Desafios da adolescência: como a escola pode ajudar o aluno?

Marcada por transformações físicas, cognitivas, afetivas, sociais e emocionais, a adolescência simboliza a passagem entre a infância e a idade adulta. Geralmente, a adolescência é tida como um período de difícil compreensão tanto pelos adolescentes quanto pelas pessoas que os cercam, por isso é comumente associada à fase de rebeldia.

Os desafios da adolescência se iniciam na puberdade, quando o corpo, a mente e os afetos das crianças começam a mudar. Apesar de não haver um marco final para delimitar essa fase, é possível instituir como conclusão desse ciclo a formação da identidade individual e da autonomia e reconhecimento da necessidade da maturidade.

Grande parte da adolescência é vivida durante o período escolar, logo, as instituições de ensino possuem grande papel nessa fase da vida. Todo o corpo docente precisa estar preparado e instruído para os desafios da adolescência.

Neste artigo, confira boas maneiras de lidar com os desafios da adolescência dentro do ambiente escolar e formas de melhorar a relação entre aluno adolescente e professor. Confira!


Como lidar com os desafios da adolescência na atualidade

Quem eu sou? O que eu sou? O que eu sei fazer? O que eu vou fazer? São perguntas comuns dos adolescentes, que se encontram num momento em que é difícil compreender o presente e planejar o futuro.

De acordo com estudos da psicologia, a adolescência é um momento da vida em que os indivíduos se afastam do vínculo familiar para se encontrarem em outros ambientes, portanto, a escola precisa apoiar e amparar os jovens mesmo em seus momentos mais complicados. As instituições de ensino são fundamentais para a formação dos indivíduos e influenciam diretamente o aluno em suas escolhas, pensamentos, contatos e decisões, portanto, precisam acolhe-los em qualquer situação que estejam, principalmente em seus desafios.

Segundo a Base Nacional Comum Curricular (BNCC), a escola deve trabalhar e desenvolver as questões do crescer, uma vez que “pretende-se que os estudantes […] estejam aptos a compreender a organização e o funcionamento de seu corpo, assim como a interpretar as modificações físicas e emocionais que acompanham a adolescência e a reconhecer o impacto que elas podem ter na autoestima e na segurança de seu próprio corpo.

Para contornar as dificuldades desse período da vida, a escola pode promover algumas ações com os alunos. Veja a seguir 6 sugestões de como lidar com os desafios da adolescência:

1) Preparo do que estar por vir:

Uma boa prática para que os estudantes não sejam pegos de surpresa pelas dificuldades da adolescência é informar as crianças sobre as próximas etapas de sua vida. Ao serem expostos às mudanças do crescer enquanto pequenos, os alunos já vão se preparando emocionalmente para enfrentar a adolescência mais facilmente.

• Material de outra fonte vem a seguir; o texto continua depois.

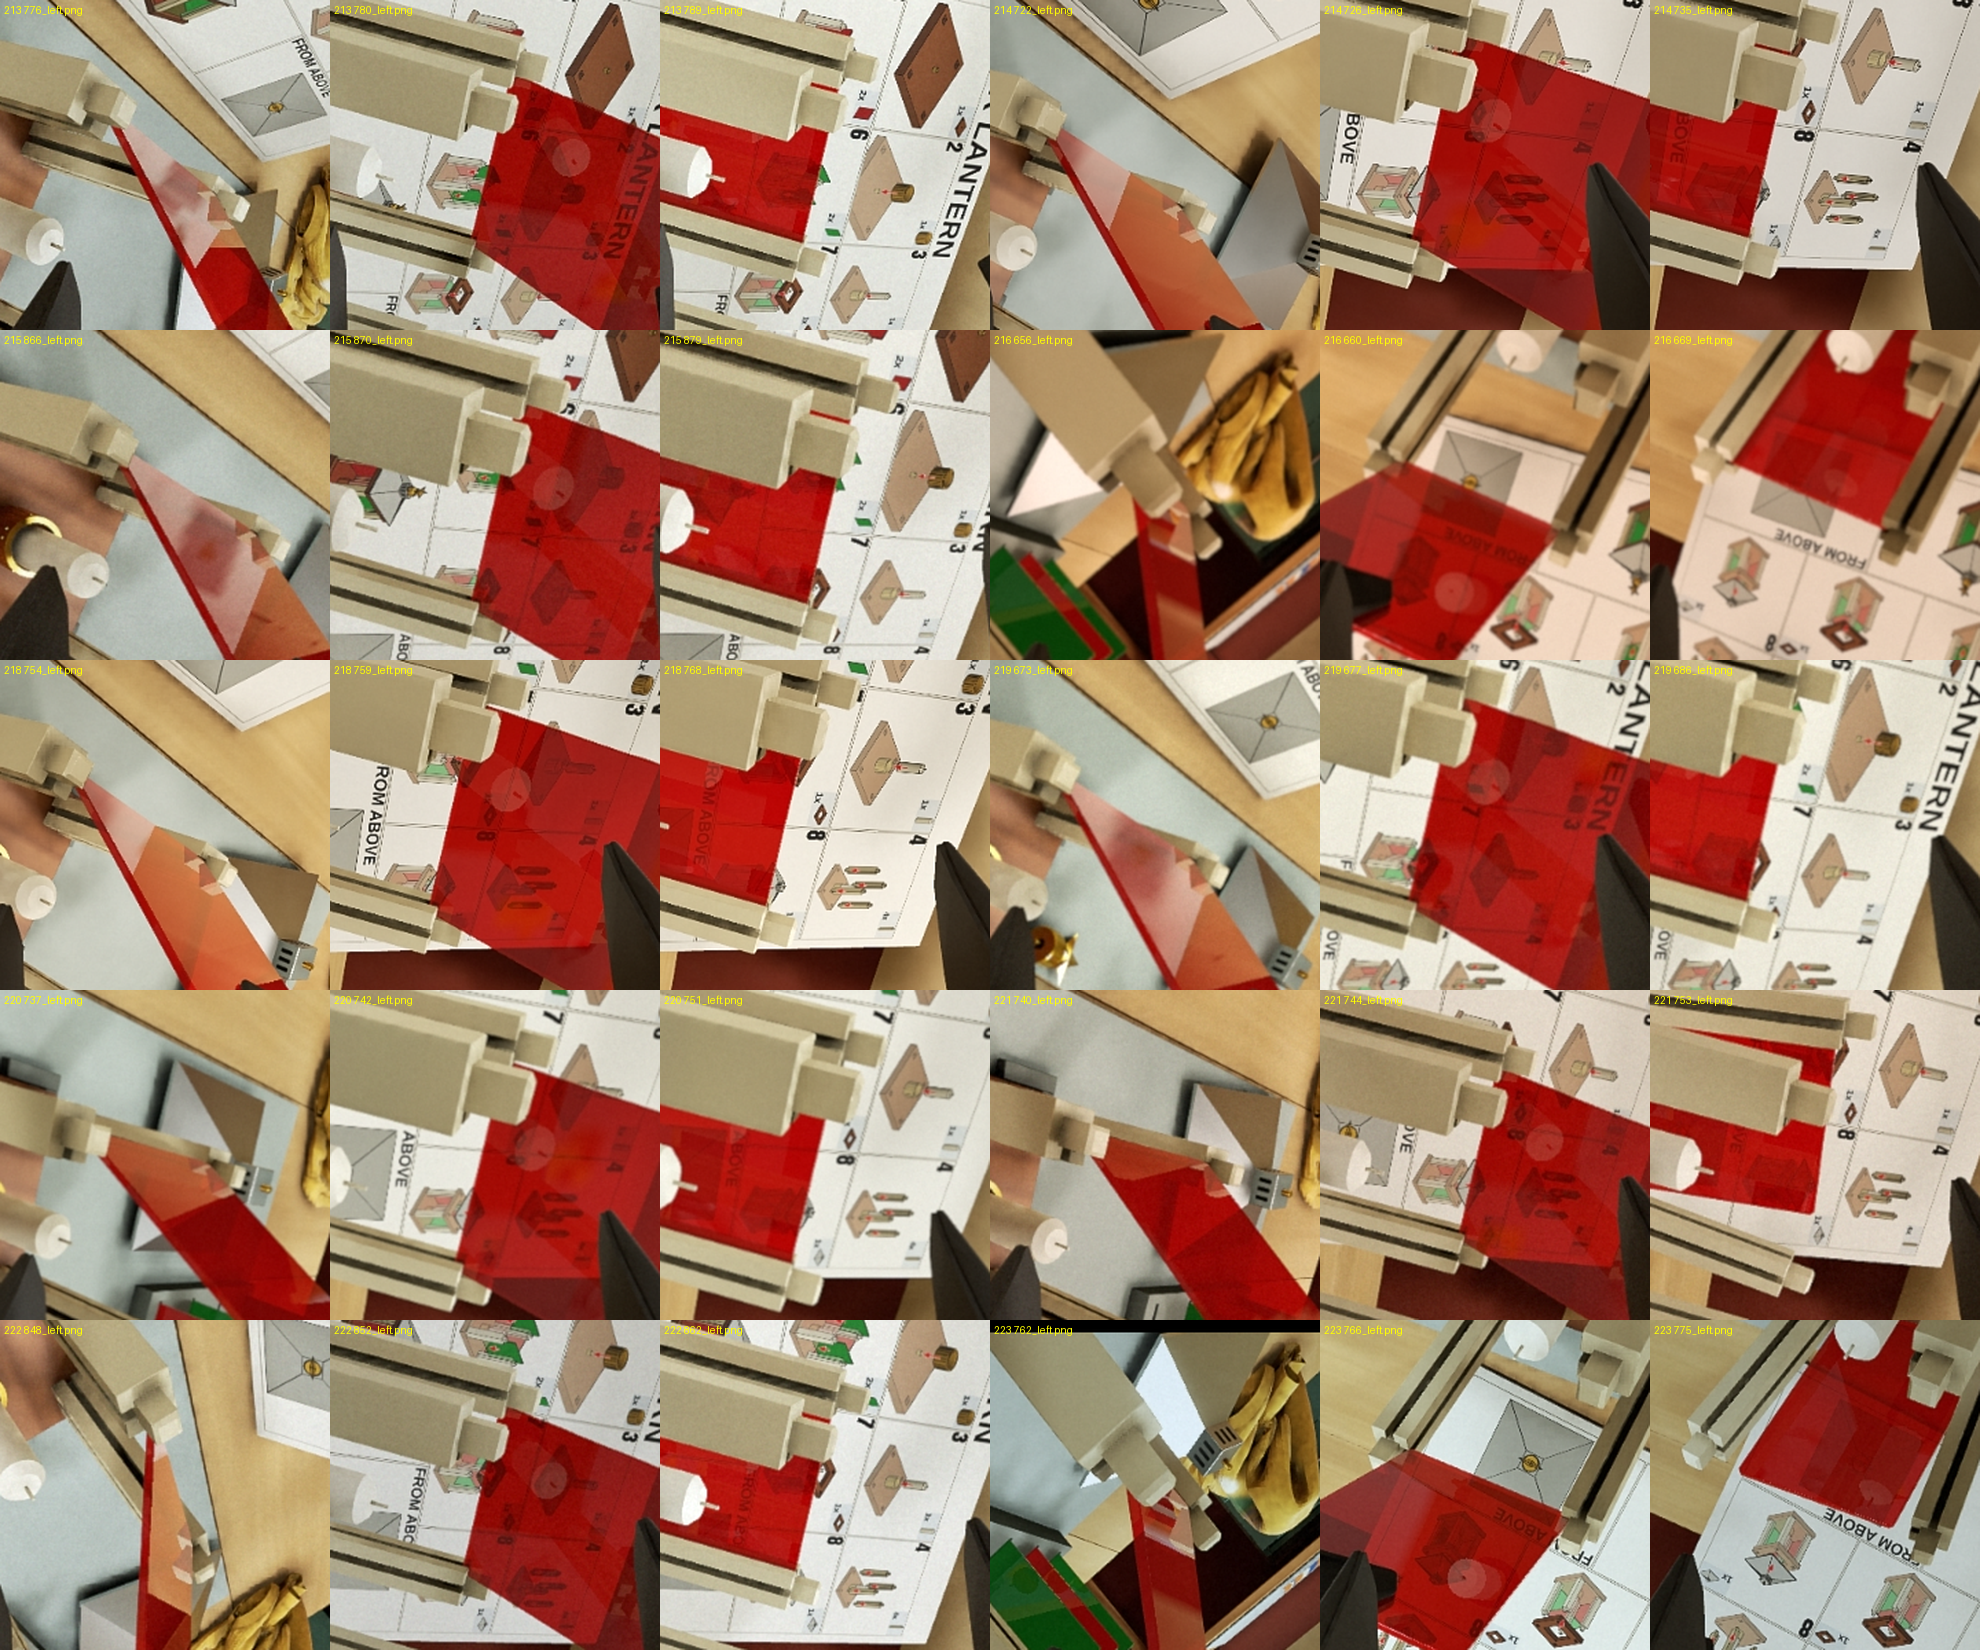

Esse preparo não precisa ser feito formalmente, numa conversa agendada e premeditada. Na verdade, o ideal é que o assunto venha de forma fluida e espontânea, durante as aulas, na forma de histórias, em que a adolescência é retratada de maneira natural.

2) Rodas de conversa:

Já adolescentes, a realização de rodas de diálogo é uma excelente forma de fazer com que os alunos compartilhem suas mudanças e dificuldades com seus professores e colegas. Os professores, por já terem passado pelas situações da adolescência e conviver diariamente com jovens, funcionam como uma sábia referência. Já os colegas, por compartilharem do mesmo período de vida, são os companheiros de experiência.

Nessas rodas, é necessário deixar os alunos bem à vontade, por isso o ambiente em que a roda de conversa será realizada precisa conduzir a isso.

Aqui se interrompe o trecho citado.